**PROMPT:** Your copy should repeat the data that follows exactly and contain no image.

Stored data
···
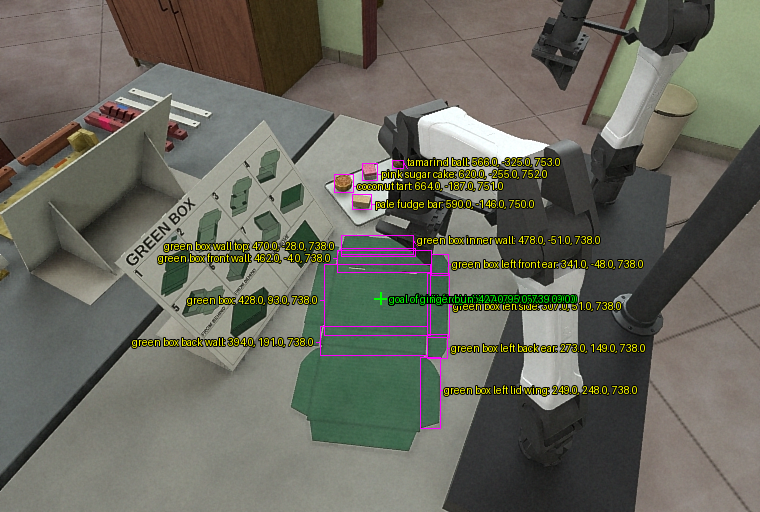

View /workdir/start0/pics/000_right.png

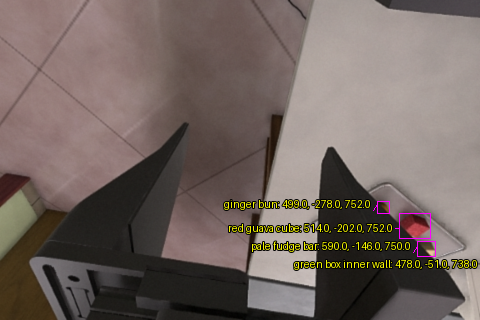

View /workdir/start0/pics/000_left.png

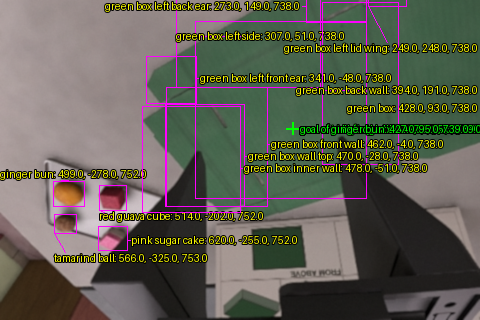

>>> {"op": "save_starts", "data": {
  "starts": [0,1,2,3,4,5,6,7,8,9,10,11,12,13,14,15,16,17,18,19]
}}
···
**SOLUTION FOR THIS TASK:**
View /workdir/start0/pics/000_right.png


View /workdir/start0/pics/000_left.png


>>> {"op": "save_starts", "data": {
  "starts": [0,1,2,3,4,5,6,7,8,9,10,11,12,13,14,15,16,17,18,19]
}}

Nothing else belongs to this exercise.